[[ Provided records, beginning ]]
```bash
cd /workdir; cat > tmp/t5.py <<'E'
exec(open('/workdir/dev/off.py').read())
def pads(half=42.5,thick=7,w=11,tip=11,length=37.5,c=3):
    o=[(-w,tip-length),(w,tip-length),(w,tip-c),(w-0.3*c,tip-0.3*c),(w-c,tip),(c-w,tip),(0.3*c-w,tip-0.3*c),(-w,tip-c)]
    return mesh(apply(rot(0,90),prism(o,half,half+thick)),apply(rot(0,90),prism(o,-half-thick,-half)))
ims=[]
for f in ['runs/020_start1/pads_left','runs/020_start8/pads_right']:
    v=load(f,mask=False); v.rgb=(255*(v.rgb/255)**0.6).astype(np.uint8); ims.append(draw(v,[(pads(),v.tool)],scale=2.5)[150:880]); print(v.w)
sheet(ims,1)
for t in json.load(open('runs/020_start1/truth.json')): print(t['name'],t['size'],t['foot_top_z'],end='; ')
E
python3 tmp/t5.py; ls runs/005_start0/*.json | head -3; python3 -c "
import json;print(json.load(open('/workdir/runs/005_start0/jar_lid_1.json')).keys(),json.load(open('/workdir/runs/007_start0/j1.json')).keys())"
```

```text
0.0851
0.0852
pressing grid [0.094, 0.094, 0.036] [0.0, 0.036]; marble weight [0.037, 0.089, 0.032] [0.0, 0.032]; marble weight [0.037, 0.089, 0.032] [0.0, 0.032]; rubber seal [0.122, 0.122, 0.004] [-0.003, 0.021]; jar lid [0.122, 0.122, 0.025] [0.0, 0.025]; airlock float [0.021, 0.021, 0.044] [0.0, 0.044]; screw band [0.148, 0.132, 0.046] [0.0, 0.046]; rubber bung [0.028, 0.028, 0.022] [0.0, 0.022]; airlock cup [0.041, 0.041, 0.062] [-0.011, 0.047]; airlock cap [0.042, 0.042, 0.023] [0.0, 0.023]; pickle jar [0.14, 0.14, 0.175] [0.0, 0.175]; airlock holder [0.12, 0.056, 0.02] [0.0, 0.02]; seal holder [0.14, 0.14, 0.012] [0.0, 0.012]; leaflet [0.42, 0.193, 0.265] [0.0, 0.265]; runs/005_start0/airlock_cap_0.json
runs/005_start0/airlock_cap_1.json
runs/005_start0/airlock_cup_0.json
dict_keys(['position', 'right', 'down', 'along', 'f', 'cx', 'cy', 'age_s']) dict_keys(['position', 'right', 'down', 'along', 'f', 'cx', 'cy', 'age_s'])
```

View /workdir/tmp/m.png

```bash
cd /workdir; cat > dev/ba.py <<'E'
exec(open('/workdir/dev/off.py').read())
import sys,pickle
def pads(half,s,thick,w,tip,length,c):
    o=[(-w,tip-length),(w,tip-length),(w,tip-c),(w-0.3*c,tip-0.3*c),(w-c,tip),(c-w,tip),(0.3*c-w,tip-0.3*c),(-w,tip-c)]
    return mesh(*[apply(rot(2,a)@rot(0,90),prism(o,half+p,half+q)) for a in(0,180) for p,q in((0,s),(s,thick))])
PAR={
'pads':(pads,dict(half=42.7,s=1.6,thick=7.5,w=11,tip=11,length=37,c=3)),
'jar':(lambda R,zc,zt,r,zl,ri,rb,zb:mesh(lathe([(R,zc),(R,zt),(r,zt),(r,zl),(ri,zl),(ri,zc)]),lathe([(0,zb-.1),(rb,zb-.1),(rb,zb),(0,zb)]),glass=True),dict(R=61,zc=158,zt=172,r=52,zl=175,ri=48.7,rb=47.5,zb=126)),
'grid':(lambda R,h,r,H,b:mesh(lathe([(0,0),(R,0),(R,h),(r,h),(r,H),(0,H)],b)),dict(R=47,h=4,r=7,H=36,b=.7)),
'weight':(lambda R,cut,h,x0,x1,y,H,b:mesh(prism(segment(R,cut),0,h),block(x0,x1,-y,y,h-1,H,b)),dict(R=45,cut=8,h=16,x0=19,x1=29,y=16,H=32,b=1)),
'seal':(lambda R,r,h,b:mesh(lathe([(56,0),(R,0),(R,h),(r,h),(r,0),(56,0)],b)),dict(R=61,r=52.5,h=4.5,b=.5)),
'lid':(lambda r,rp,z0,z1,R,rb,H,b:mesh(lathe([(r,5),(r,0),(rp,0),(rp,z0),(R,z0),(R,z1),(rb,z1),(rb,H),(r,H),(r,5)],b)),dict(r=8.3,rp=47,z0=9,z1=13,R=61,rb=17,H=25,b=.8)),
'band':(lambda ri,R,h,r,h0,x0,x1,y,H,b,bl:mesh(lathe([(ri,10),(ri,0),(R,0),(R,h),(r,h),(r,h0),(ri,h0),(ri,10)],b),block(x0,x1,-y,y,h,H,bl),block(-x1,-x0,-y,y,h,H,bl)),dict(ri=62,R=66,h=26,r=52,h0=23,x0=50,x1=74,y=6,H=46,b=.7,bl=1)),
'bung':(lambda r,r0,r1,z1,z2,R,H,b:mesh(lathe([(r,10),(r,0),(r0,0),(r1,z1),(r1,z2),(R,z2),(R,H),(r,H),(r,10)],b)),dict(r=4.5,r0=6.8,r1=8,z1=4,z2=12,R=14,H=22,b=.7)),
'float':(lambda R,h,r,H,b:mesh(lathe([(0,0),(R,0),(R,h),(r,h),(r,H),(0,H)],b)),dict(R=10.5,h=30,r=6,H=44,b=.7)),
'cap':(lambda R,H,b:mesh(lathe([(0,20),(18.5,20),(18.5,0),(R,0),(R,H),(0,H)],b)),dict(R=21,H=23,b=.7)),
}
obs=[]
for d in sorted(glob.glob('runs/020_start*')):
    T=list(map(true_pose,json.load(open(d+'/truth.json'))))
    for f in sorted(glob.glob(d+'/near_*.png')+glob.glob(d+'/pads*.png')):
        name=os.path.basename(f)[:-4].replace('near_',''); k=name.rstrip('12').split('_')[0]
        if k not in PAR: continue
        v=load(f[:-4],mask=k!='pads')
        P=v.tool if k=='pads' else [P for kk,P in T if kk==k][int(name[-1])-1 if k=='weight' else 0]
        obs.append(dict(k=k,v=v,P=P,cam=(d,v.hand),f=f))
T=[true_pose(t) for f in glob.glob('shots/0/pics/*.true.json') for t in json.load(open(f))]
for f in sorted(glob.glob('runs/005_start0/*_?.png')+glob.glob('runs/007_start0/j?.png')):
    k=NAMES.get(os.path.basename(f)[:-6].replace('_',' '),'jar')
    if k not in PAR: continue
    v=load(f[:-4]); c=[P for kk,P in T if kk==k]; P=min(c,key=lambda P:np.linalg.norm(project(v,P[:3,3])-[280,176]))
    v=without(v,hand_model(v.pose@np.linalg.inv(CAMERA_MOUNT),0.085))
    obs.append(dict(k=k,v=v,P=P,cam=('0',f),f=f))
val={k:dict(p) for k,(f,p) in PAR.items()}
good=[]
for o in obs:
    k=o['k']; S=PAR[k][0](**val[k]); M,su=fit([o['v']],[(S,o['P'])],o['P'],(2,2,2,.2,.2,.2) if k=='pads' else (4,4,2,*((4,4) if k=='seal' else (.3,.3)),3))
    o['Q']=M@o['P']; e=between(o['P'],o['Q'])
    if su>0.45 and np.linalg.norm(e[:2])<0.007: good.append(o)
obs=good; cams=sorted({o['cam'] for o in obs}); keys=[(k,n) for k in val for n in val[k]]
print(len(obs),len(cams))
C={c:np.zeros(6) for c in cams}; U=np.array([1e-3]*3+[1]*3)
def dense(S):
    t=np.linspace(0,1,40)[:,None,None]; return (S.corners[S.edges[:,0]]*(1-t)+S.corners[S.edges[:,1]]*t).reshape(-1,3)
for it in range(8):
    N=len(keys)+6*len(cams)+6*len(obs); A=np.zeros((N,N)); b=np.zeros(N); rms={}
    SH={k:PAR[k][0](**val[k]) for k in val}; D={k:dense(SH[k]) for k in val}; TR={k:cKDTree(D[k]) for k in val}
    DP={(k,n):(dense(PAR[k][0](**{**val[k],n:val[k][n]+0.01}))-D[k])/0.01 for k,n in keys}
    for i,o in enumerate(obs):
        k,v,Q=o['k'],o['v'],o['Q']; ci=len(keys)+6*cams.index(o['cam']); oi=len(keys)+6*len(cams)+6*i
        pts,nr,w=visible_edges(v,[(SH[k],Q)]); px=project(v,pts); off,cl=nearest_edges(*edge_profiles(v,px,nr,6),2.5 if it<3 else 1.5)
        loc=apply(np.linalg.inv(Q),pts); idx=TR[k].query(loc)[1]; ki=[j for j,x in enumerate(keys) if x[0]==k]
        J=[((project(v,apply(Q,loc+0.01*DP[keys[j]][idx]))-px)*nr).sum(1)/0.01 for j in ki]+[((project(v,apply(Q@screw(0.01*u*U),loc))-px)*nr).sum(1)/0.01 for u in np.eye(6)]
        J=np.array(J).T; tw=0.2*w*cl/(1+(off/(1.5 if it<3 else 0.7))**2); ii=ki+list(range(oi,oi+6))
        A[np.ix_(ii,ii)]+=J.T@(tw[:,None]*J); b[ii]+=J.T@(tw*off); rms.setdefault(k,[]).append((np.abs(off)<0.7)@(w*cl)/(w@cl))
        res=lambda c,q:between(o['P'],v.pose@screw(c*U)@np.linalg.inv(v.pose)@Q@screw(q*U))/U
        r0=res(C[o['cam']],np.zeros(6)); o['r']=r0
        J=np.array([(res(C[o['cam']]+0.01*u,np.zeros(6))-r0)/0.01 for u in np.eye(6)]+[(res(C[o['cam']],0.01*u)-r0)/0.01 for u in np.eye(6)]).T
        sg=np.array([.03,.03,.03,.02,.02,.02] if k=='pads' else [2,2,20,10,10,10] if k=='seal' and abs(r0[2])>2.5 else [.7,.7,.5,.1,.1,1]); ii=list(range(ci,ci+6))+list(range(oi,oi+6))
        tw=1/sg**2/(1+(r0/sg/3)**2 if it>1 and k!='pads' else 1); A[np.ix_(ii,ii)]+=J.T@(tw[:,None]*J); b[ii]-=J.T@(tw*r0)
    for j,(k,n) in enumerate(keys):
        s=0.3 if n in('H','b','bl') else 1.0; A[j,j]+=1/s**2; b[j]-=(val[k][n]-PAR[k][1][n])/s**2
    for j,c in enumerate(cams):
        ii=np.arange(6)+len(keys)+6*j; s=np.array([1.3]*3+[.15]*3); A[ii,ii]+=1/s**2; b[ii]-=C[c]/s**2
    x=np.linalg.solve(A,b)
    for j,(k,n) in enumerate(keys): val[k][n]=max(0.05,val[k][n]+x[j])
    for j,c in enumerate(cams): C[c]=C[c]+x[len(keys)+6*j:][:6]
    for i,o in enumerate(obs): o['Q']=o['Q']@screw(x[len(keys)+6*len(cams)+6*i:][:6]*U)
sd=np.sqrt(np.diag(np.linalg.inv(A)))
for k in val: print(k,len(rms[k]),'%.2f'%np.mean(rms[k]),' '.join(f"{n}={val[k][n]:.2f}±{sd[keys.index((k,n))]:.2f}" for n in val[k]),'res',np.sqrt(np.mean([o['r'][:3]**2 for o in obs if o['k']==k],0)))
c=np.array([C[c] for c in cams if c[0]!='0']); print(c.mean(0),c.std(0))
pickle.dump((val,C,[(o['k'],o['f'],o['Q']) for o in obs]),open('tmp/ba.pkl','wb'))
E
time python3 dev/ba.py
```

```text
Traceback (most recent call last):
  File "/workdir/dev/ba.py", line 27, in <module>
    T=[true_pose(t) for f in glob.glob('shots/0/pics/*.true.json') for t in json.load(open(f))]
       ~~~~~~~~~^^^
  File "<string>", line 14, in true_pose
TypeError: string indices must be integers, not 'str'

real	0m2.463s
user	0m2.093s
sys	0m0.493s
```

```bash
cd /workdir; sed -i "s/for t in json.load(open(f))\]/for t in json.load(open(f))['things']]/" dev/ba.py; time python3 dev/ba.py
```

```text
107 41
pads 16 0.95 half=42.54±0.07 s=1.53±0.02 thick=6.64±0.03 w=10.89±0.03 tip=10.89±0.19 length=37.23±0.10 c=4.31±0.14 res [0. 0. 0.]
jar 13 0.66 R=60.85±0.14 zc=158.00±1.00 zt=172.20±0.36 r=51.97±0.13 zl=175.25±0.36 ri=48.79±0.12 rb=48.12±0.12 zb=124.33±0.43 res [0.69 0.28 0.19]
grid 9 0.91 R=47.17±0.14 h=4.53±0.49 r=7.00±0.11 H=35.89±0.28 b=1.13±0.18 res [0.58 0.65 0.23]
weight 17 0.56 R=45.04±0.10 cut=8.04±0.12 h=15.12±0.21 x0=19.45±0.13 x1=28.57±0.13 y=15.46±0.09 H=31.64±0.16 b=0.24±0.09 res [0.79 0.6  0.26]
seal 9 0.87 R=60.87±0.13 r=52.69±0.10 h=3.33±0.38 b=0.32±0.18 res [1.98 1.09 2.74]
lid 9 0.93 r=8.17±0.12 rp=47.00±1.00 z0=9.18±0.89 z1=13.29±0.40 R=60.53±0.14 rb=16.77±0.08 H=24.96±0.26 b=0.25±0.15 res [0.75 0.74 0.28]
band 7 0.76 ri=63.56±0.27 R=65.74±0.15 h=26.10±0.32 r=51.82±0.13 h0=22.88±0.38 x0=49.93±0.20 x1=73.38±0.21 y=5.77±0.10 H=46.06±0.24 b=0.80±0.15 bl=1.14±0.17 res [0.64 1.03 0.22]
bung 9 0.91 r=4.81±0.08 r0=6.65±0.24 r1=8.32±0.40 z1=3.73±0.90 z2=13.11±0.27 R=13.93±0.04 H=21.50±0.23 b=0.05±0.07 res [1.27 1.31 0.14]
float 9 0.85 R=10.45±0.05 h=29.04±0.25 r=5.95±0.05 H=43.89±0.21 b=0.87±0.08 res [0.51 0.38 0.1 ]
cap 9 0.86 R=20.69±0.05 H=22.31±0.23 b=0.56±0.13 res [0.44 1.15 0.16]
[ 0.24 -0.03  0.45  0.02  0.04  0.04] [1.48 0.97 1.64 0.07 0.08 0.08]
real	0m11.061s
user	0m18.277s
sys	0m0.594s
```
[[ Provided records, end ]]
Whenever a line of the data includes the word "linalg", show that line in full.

    v=load(f[:-4]); c=[P for kk,P in T if kk==k]; P=min(c,key=lambda P:np.linalg.norm(project(v,P[:3,3])-[280,176]))
    v=without(v,hand_model(v.pose@np.linalg.inv(CAMERA_MOUNT),0.085))
    if su>0.45 and np.linalg.norm(e[:2])<0.007: good.append(o)
        loc=apply(np.linalg.inv(Q),pts); idx=TR[k].query(loc)[1]; ki=[j for j,x in enumerate(keys) if x[0]==k]
        res=lambda c,q:between(o['P'],v.pose@screw(c*U)@np.linalg.inv(v.pose)@Q@screw(q*U))/U
    x=np.linalg.solve(A,b)
sd=np.sqrt(np.diag(np.linalg.inv(A)))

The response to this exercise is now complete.